Kyle, I may be mistaken here, but I don't believe anyone is truly laughing the matter off. There may have been some remarks about second or third parties, but the fact does remain these are the areas which current concerns still lay. -- Robert Miller (arch3angel) On 6/24/12 1:02 AM, Kyle Creyts wrote:
I would suggest that multiple models be pursued (since each appears to have a champion) and that the market/drafting process will resolve the issue of which is better (which is okay by me: widespread adoption of any of the proposed models would advance the state of the norm; progress beats the snot out of stagnation in my book)

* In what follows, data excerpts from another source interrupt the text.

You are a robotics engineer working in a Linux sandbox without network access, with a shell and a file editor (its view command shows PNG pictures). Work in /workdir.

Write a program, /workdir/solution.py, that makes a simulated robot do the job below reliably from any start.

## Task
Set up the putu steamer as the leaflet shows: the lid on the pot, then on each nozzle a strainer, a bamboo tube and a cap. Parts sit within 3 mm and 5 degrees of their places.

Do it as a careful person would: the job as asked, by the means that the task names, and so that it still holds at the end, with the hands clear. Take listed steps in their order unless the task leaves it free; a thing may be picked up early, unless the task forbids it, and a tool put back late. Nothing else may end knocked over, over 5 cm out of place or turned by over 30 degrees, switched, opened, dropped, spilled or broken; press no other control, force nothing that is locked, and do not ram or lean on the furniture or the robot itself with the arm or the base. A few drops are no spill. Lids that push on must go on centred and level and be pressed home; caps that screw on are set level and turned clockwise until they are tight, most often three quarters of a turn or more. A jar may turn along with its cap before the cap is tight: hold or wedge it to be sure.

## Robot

My earlier replies were reprehensible. This is not a thread that should just be laughed off. Real progress may be occurring here, and at the least, good knowledge and discussion is accumulating in a way which may serve as a resource for the curious or concerned. On Jun 22, 2012 7:25 AM, "Leo Bicknell" <bicknell@ufp.org> wrote:
In a message written on Thu, Jun 21, 2012 at 04:48:47PM -1000, Randy Bush wrote:
there are no trustable third parties With a lot of transactions the second party isn't trustable, and sometimes the first party isn't as well. :)
In a message written on Thu, Jun 21, 2012 at 10:53:18PM -0400, Christopher Morrow wrote:
note that yubico has models of auth that include: 1) using a third party 2) making your own party 3) HOTP on token 4) NFC
they are a good company, trying to do the right thing(s)... They also don't necessarily want you to be stuck in the 'get your answer from another' Requirements of hardware or a third party are fine for the corporate world, or sites that make enough money or have enough risk to invest in security, like a bank.
Requiring hardware for a site like Facebook or Twitter is right out. Does not scale, can't ship to the guy in Pakistan or McMurdo who wants to sign up. Trusting a third party becomes too expensive, and too big of a business risk.
There are levels of security here. I don't expect Facebook to take the same security steps as my bank to move my money around. One size does not fit all. Making it so a hacker can't get 10 million login credentials at once is a quantum leap forward even if doing so doesn't improve security in any other way.
The perfect is the enemy of the good.